Upper Cape Students to Participate in Inaugural Hackathon

MASHPEE – Dozens of students from high schools across the Upper Cape will participate in an inaugural hackathon Friday as part of Massachusetts STEM Week.

Mashpee Public Schools and the Mashpee Wampanoag Tribe have partnered to host the event which will include 8th to 12th grade students from Bourne, Falmouth, Sandwich and Upper Cape Tech.

The will be held at the Mashpee Wampanoag Tribe Community & Government Building and begin at 9 a.m.

Organizers expect about 20 students to participate from each school.

Students will form teams and create projects that benefit the local community using hacking and computer science skills. They will have the opportunity to create their own app, program a robot, design a website and use AutoCad software.

Presentations be each team will be made to a panel of judges at the end of the event.

Cynthia Wigren, the CEO and Co-Founder of the Atlantic White Shark Conservancy will be the keynote speaker for the event.

Mashpee Public Schools Technology/Engineering/Robotics Teacher Amanda Hough said she is excited to bring this opportunity to Upper Cape students.

“This Hackathon will allow students to work outside their schools with other students and alongside industry professionals to experience the Wampanoag culture, and explore computer science skills,” Hough said. “It is my dream day for students as a STEM teacher.”

Mashpee Public Schools Superintendent Patricia DeBoer said Hackathon is another partnership event that reinforces that the Upper Cape is “a Connected Community.”

“It’s an opportunity for students from across several Cape schools to get together and interact with each other, and team up with different students to problem solve some sort of real situations that hopefully will help out the Cape,” DeBoer said.

DeBoer said the program is important because it allows the students who are participating to be role models.

“What they are getting to do is problem solve and take risks and collaborate and be creative, and that is what we want our students to have opportunities to do more of,” DeBoer said. “We hope once they graduate they will be leaders in that type of work.”

DeBoer said she hopes students take away the energy and passion for exploring and being creating.

“[I hope] they are appreciative of the efforts that they have to work with others and see that they can create better things together than sometimes we can as independent workers,” she said.

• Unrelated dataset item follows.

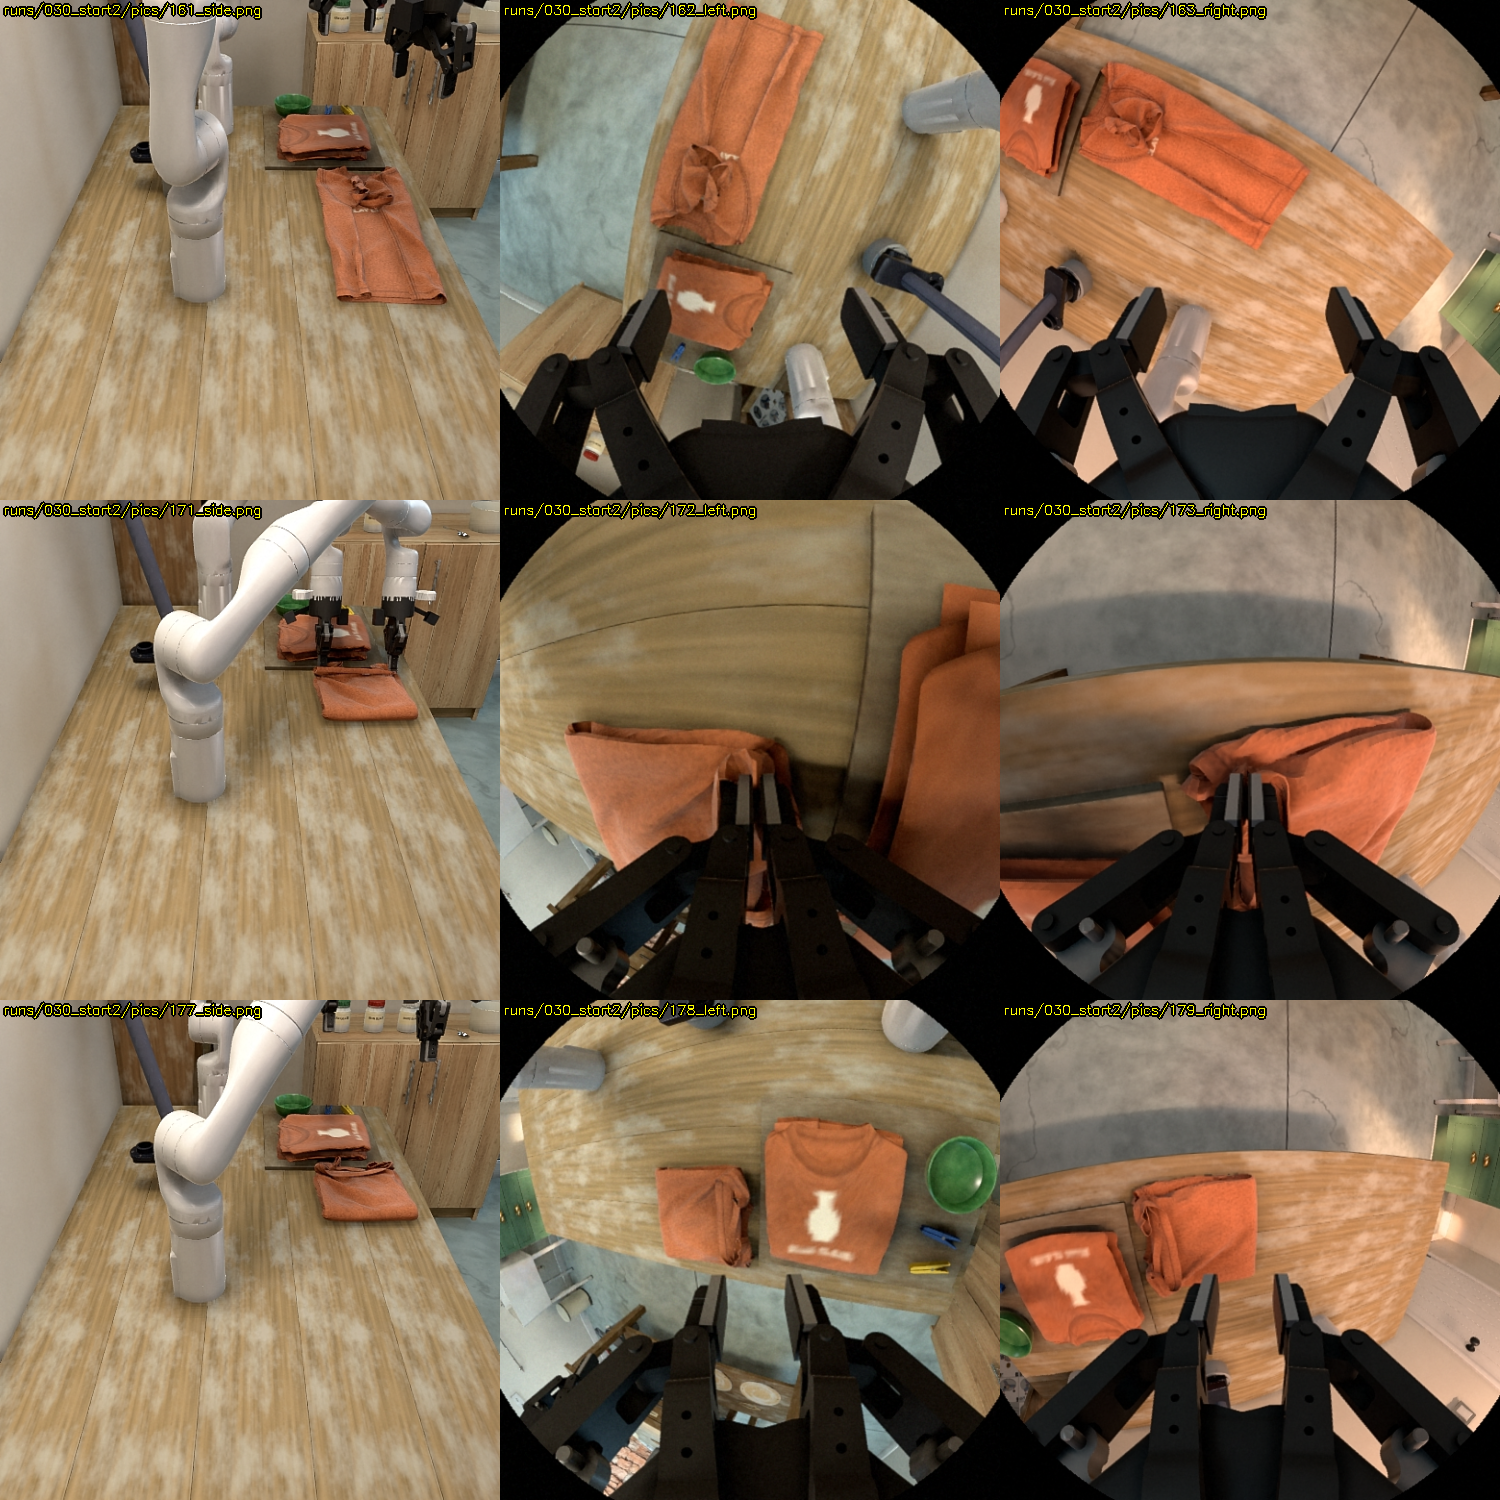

Mashpee Wampanoag Tribal Chairman Cedric Cromwell said the event is a great opportunity for all students to explore technology and test their creativity.

“Just think, the next Steve Jobs, or even Mary Ross, the first Native American woman aerospace engineer may be in our midst,” he said.

Mashpee students had an opportunity to participate in a hackathon off Cape last year and Hough worked on bringing a similar opportunity close to home.

DeBoer said using the Wampanoag Community Center as a venue was a perfect fit.

“The Mashpee Wampanoag Tribe has such a beautiful facility and we are always trying to have opportunities for more people to see that space and enjoy that space and learn about the culture,” DeBoer said.

Massachusetts STEM Week 2019 runs from October 21 through October 25 and is organized by the Executive Office of Education and the STEM Advisory Council in partnership with the state’s nine Regional STEM Networks.

STEM Week is a statewide effort to boost the interest, awareness and ability for all learners to envision themselves in STEM education and employment opportunities, and compliment the formal instruction happening in Massachusetts schools.